Nature is replete with examples where individuals (or particles) following simple rules can lead to complex and beautiful overall patterns, often given a vague name of "emergent behaviour". Some examples include biological swarms (from bacterial aggregation to school of fish, murmuration of starlings...), Bose-Einstein Condensates at atomic level, autonomous robots, and many others. Amazingly, these complex and beautiful patterns are often the result of relatively simple physical or chemical laws at a microscopic level. Oftentimes, these patterns are self-assembled from constituent components that have a relatively simple description. The overall system behaviour results from complex nonlinear interactions of these individual components.******The goal of my research is to study the fundamentals of emergent behaviour, from microscopic rules to macroscopic emergence. This includes: understanding how to derive the macroscopic description from the rules at a microscopic level; developing new and extending existing models; applying and extending mathematical techniques and computer tools; collaborating with other scientists to apply these ideas to problems in mathematics, physics and biology. There is a very strong potential for cross-fertilization between the different disciplines. I bring a unique perspective to this field, with extensive expertise in both PDE methods (asymptotics, localized patterns...) as well as multi-particle dynamical systems. ******The main subtopics are (1) Emergent behaviour in the context of Partial Differential Equations; (2) Noise-driven particle models and their macroscopic limits; and (3) Applications to biology and autonomous systems.*****

自然界充满了这样的例子：遵循简单规则的个体（或粒子）可以导致复杂而美丽的整体模式，通常被赋予一个模糊的名称“涌现行为”。

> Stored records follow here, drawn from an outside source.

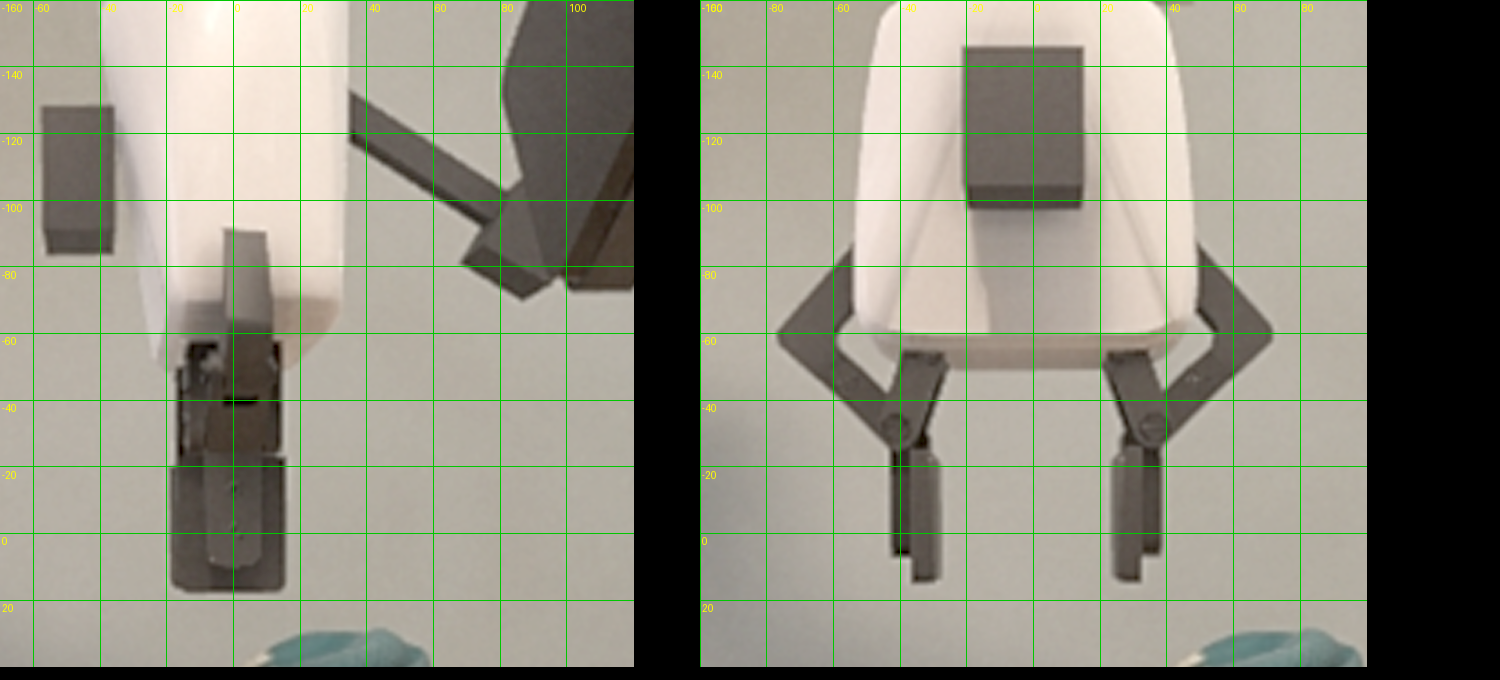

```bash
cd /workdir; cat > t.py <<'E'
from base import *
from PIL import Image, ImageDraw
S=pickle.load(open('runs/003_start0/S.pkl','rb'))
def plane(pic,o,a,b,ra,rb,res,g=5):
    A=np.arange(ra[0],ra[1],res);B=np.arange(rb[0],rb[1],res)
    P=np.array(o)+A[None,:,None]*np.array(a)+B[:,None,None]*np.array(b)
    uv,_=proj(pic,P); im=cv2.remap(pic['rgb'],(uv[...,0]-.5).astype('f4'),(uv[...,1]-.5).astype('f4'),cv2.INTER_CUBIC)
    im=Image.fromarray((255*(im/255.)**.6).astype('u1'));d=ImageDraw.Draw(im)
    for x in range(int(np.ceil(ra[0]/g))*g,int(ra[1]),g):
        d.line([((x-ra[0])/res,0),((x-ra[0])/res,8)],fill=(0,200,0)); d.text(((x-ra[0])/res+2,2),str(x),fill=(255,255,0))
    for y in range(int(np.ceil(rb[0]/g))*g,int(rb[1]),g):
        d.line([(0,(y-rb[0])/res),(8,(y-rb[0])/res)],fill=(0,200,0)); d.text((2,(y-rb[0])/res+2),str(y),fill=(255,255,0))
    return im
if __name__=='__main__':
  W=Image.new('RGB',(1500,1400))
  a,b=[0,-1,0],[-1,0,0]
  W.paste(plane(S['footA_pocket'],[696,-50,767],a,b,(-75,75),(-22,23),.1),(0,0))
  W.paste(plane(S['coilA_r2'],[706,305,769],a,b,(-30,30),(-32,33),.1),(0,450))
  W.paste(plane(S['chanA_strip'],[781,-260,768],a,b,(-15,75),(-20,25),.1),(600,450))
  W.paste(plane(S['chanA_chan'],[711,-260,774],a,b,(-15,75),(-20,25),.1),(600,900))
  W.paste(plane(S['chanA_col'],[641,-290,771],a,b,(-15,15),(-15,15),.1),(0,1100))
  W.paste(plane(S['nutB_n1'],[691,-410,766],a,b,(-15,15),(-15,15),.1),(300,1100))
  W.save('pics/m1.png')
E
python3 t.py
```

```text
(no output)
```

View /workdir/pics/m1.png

一些例子包括生物群（从细菌聚集到鱼群，椋鸟的低语...），原子水平的玻色-爱因斯坦凝聚，自主机器人，以及许多其他。令人惊讶的是，这些复杂而美丽的图案往往是微观层面上相对简单的物理或化学定律的结果。通常，这些模式是由描述相对简单的组成组件自组装而成的。整个系统的行为是由这些单独组件的复杂非线性相互作用引起的。**我的研究目标是研究涌现行为的基本原理，从微观规则到宏观涌现。这包括：理解如何从微观层次的规则中获得宏观描述;开发新的和扩展现有的模型;应用和扩展数学技术和计算机工具;与其他科学家合作，将这些想法应用于数学，物理和生物学问题。不同学科之间有很大的相互促进的潜力。我为这个领域带来了独特的视角，在PDE方法（渐近，局部模式......）方面拥有广泛的专业知识。以及多粒子动力学系统。** 主要副主题是（1）偏微分方程背景下的涌现行为;（2）噪声驱动的粒子模型及其宏观极限;（3）生物学和自治系统的应用。